In contrast, laser therapy to remove eyelid tumors vaporizes the tumor, and a biopsy specimen cannot easily be obtained for examination. Surgical margins cannot be evaluated after laser therapy, and precise closure of the incision does not always occur, so there is greater scarring of the eyelid. Diode or carbon dioxide lasers can be used successfully to treat small eyelid tumors that ideally do not involve the eyelid margin, and are most effective on tumors that contain pigment.
Complete excision of most benign eyelid tumors in the dog is usually curative.
Extensive plastic and reconstructive surgery may be necessary following the removal of very large tumors. Maintaining a continuous eyelid margin and mobile upper eyelid are paramount to maintaining ocular health and vision. As a general guideline, eyelid margin tumors that involve greater than 1/3 of the total length of either the upper or lower eyelid prevent simple removal of the tumor and necessitate performing reconstructive surgeries. It is not uncommon for major reconstructive surgeries to be performed in stages, with at least two separate surgical events.
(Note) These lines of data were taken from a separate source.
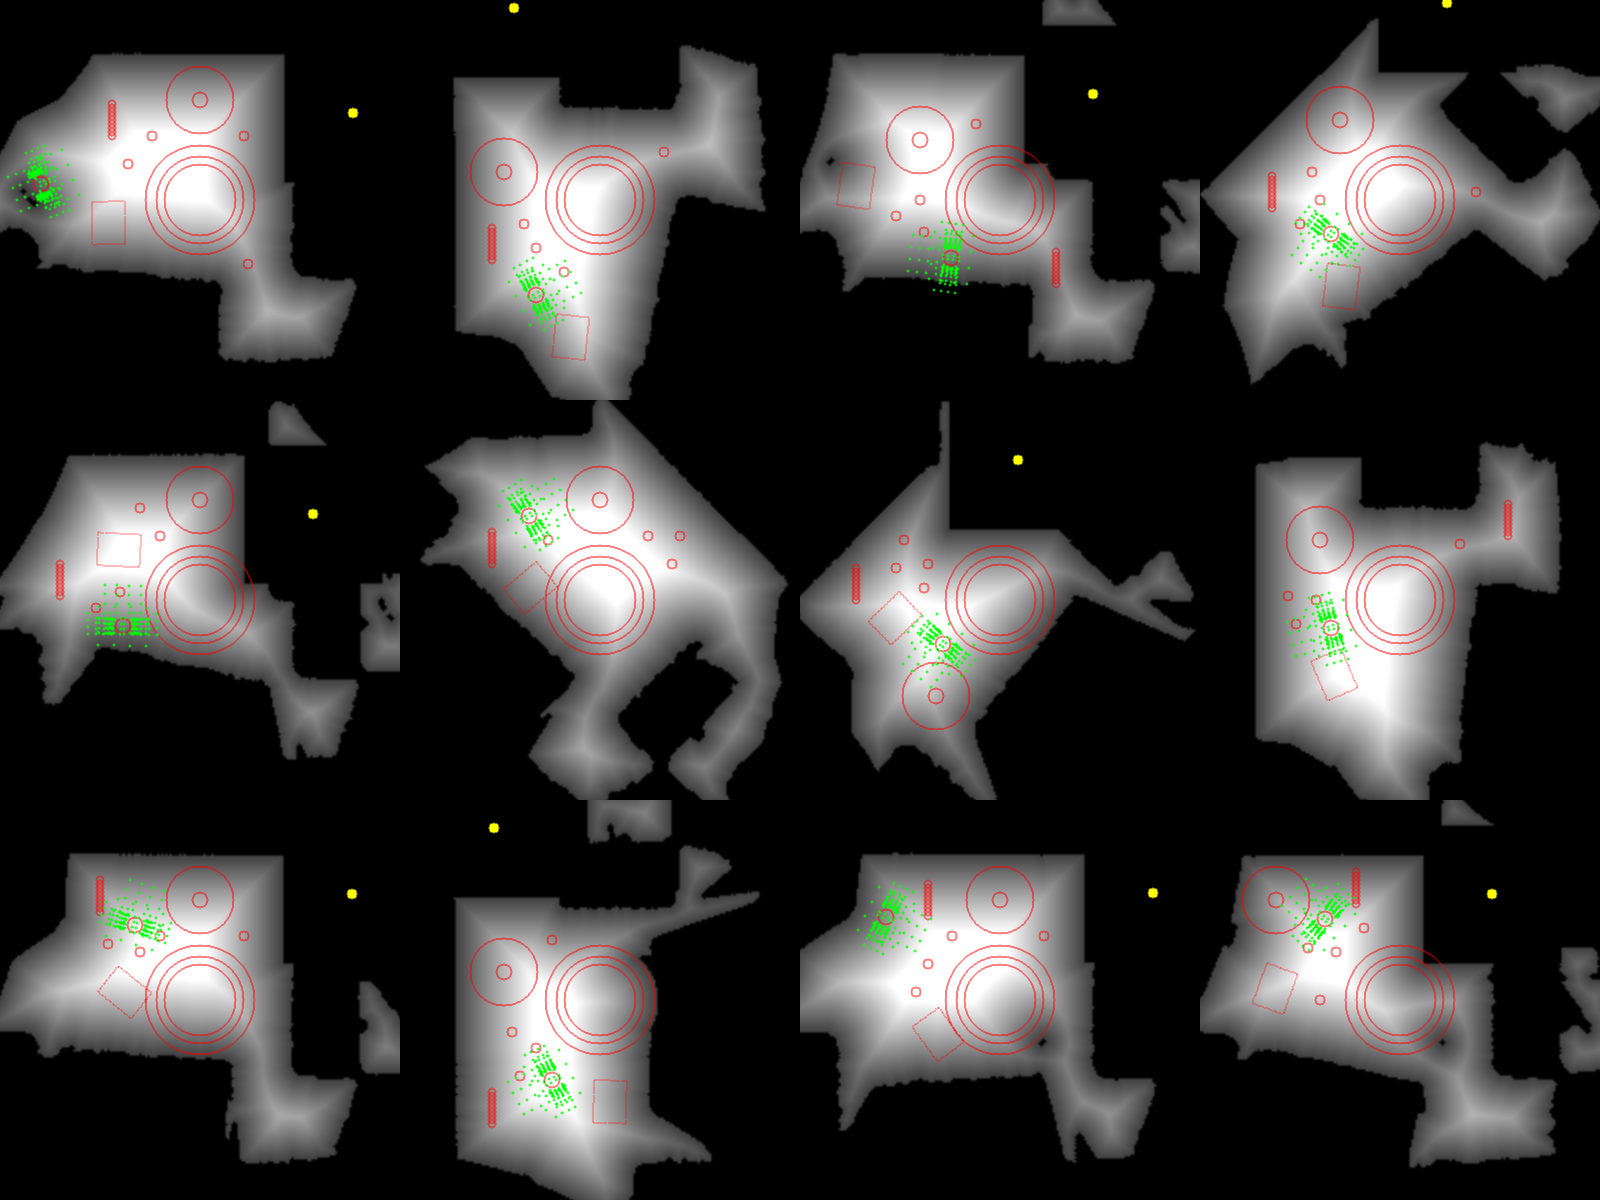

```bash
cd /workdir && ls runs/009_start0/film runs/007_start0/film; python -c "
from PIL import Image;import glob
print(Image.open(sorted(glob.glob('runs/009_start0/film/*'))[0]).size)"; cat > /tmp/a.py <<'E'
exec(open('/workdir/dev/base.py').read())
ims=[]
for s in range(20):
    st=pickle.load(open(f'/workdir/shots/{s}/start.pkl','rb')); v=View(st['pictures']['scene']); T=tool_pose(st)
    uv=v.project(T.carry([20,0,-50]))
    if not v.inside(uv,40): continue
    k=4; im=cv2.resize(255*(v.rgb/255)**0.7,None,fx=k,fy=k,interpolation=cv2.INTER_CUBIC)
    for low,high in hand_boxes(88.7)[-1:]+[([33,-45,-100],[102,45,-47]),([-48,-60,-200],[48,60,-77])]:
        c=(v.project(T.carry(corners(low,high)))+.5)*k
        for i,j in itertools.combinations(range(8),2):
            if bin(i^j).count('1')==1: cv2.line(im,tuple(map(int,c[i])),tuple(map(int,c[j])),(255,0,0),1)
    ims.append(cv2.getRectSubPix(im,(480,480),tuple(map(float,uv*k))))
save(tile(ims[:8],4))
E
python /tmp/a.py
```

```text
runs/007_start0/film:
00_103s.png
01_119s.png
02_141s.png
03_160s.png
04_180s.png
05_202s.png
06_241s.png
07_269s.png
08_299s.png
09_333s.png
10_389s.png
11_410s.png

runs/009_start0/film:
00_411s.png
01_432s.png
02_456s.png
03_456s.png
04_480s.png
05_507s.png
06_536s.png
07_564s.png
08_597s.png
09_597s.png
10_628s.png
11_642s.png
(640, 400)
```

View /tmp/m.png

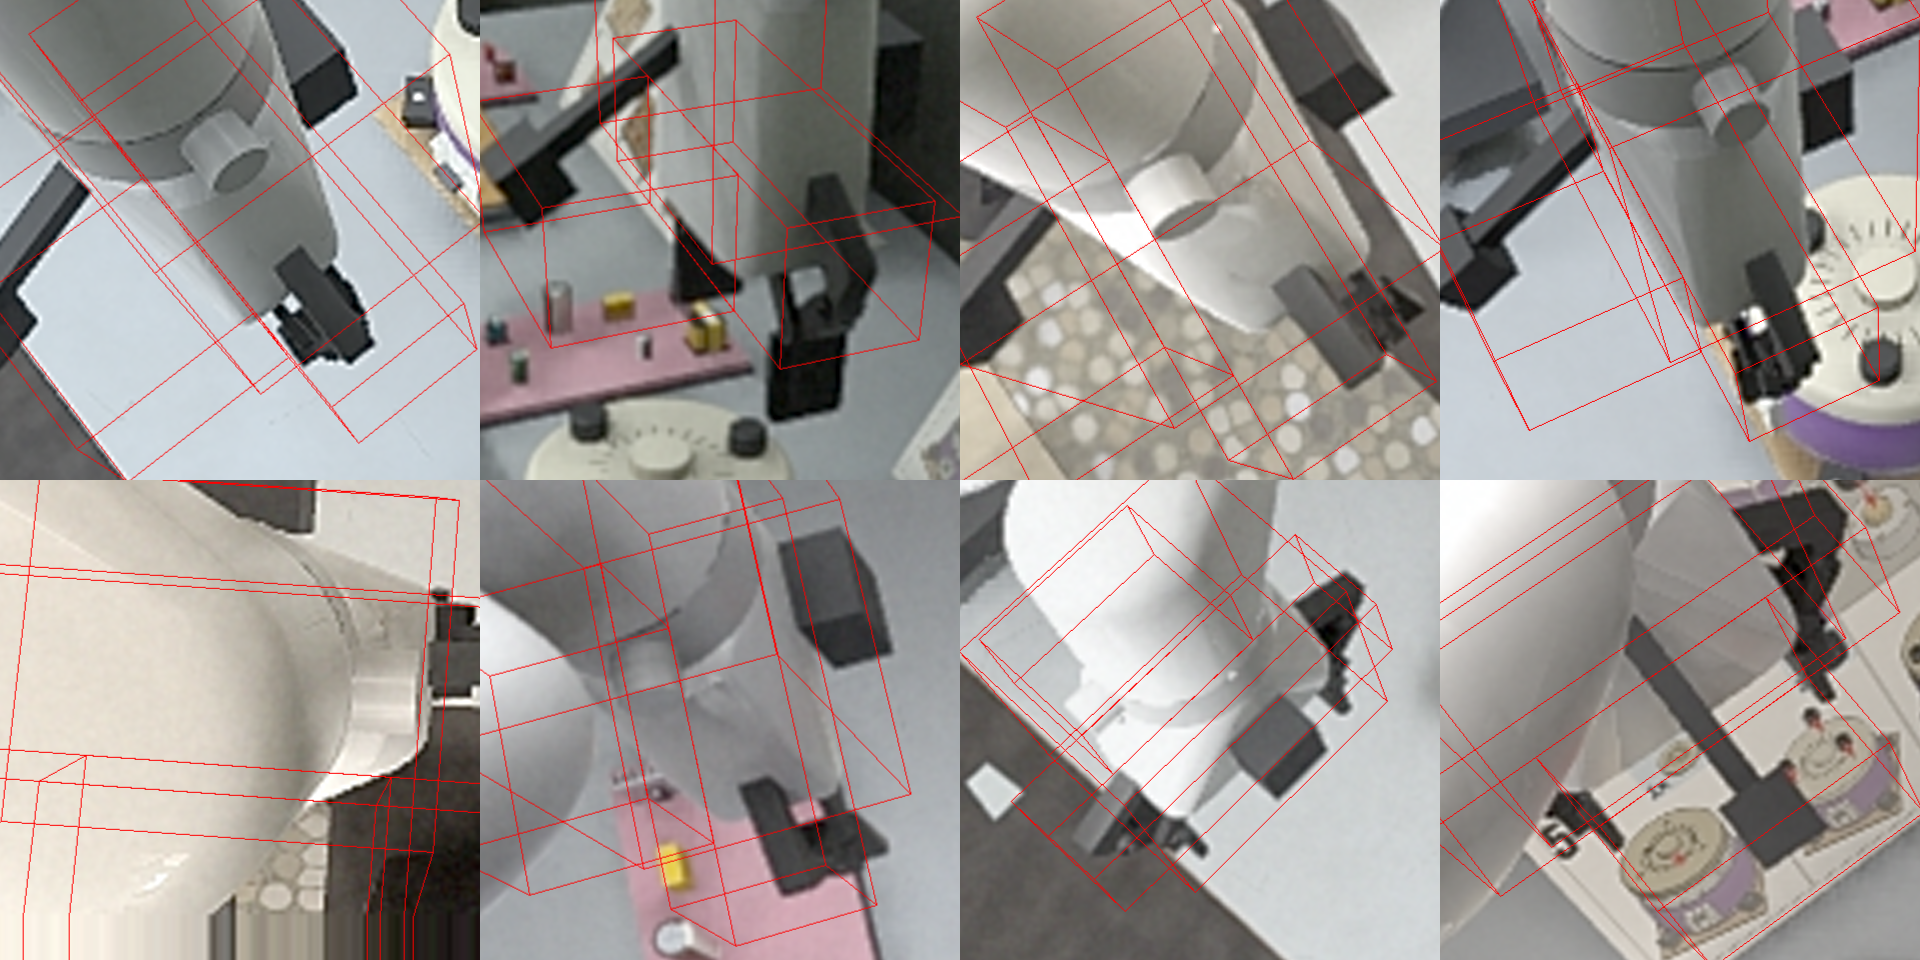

Certain types of tumors may respond to cryotherapy, which is freezing of the tumor. This therapy may be considered for the benign meibomian gland tumors, benign melanocytomas, invasive histiocytomas, some small mast cell tumors, small and confined squamous cell carcinomas, and selected other tumors.
Some eyelid tumors are too large or extensive to remove surgically, and enucleation or removal of the eye is necessary. Advanced eyelid tumors may extend into the soft tissues behind the eye (into the orbit) or into the eye.